# Milton Magalhães

Como se fosse antigamente...

6 de Fevereiro de 2021 às 11:20

Fui ver a cara da rua, só então vi que chovia...antes de me assentar sob uma marquise, olho para as pessoas que passam, constatando que não conheço ninguém dos passantes, exceto o Costela, mas ele está olhando para outro lado, não posso cumprimentá-lo, me assento por ali. Sou daqueles que considera uma afronta, passar por um amigo e não soltar pelo menos um “tudo bem?" "Como vai?"

Entretanto a cidade cresceu demograficamente. Só o sr. IBGE é que não vê. Somos mais de 100 mil habitantes. 91.449 é conversa pra boi dormir.

Sou de um tempo em que se saia ás ruas, saudando as pessoas. Eram todos conhecidos. Hoje, bicho do céu! Ando pela Rui Barbosa, Presidente Vargas, Faria Pereira, vejo poucos semblantes familiares. Eu com esta mania de cumprimentar todo mundo, não conheço este, nunca vi aquele, aquele outro, que estranho, parece até de outro país e por ai vai.

Agora, tem uma coisa que preciso dizer. Pode acontecer de alguém me enviar uma saudação e ficar no vácuo. “Cara metido, esse Milton." Não, cego e distraído mesmo. Já falei que um dia confundi um hidrante com um cachorro. Cheguei perto, ri sozinho da cena.

Porém, quem tem uma filha que se chama Melva, enxerga mal por que quer. Portanto, Já fiz exame de vista e foi lá em UDIA, inclusive a oftalmologista dos olhos verdes que me atendeu, me deixou meio avexado. “ Vamos ver o que o senhor tem nos olhinhos”. "Abra os olhinho direito".

Era muito expressiva. E deve gostar muito do que faz. Final de expediente, me atendeu, com atenção e fineza. Sai de lá com uma receita. Alguém comprou os óculos pra mim.

Só que veio o velho coronavírus ( Alguém ainda chama isto de novo) e constatei que óculos e máscara não combinam

Meu bafo embaça a lente toda. Uma estrovenga.

Por enquanto, fico só com a “fucinheira” mesmo.

Bom. Tenho alguns minutos na hora do café em meu trabalho, conforme disse, ás vezes, vou ver a cara da rua para espairecer.

Hoje, no entanto, chovia... Chuva fina e fria..

Já que não conheço ninguém e ninguém me conhece, recorro ao celular, principalmente, para verificar , o obituário, não está fácil perder tanta gente querida para este coronavil...
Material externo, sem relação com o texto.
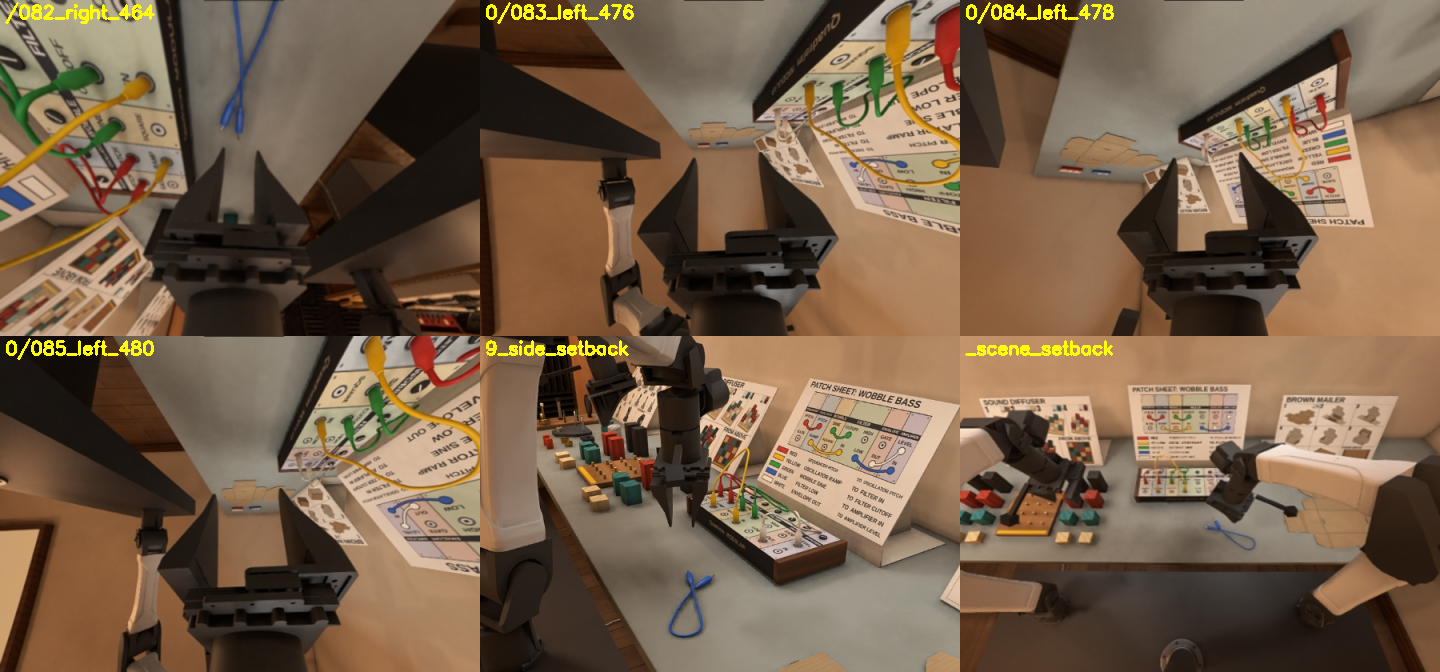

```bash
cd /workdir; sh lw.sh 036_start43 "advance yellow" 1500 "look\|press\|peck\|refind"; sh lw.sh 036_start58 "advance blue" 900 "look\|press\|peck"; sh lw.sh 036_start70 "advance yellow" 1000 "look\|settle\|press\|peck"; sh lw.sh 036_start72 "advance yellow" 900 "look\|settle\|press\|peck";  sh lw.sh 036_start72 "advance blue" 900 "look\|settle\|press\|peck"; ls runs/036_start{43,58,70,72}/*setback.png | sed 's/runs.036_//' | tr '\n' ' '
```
Naquilo que tento acessar alguma informação, vejo que uma senhora para na minha frente. Olho pra ela, me cumprimenta. Ela fica por ali. Notei que queria conversar. Sou todo ouvido. Falo e ouço...

Falo a linguagem dela. Isto porque, tem gente que sabe conversar com um idoso, é uma lástima, pois só fala abobrinha. Só sabe tirar sarro nas pessoas, só sabe falar gírias. Prosa ruim. Trata a pessoas idosa como se fosse uma criança. Pior. Trata como se fosse invisível, ou um traste.

O que conversamos. Claro sobre a pandemia. Ela pede a Deus uma vacina, quer viver. Olho para seu rosto enquanto fala, acho que já é octogenária. As pernas lhe doi muito. O sapatilha parece que lhe aperta o pé. Sugiro que caminhe bem devagar.

Me fala que mora no Bairro Matinha, foi ao centro da cidade. Disseram que fosse de coletivo, mas ela está evitando aglomeração. Sabe das irresponsabilidades que rola:“ Viu estes baile fanks, todos sem máscaras. As pessoas mais velhas ficam trancadas em casa, eles vão lá buscar o bichinho”

Lembra de coisas que seu pai dizia. Anda acontecendo pior. “Viu aquela nuvem de gafanhoto lá no Sul?. Ainda bem que aquilo desviou pra lá. Imagina se ataca nossas lavouras. Essa doença terrível e ainda a fome”

Fico ouvindo-a, admirado. Ela não ficou com medo de mim...

Conversamos como dois conhecidos. Como se fazia antigamente, quando a cidade era pequena... Naquele tempo uma senhora podia parar e conversar com alguém na rua na certeza de que não se tratava de um ladrão. Uma menina/moça podia conversar com um respeitoso senhor, não era uma velho safado dos tantos que existem hoje.

Não marquei, mas talvez ficamos uns dez minutos um em frente do outro, ( Observando o distanciamento)

Ela se despediu, me deixou um “fica com Deus” (como antigamente) Desceu a rua com sua sombrinha colorida...

Chovia..

Me lembrei de Quintana:

“Sempre que chove, tudo faz tanto tempo... E qualquer poema que acaso eu escreva, vem sempre datado de 1779!”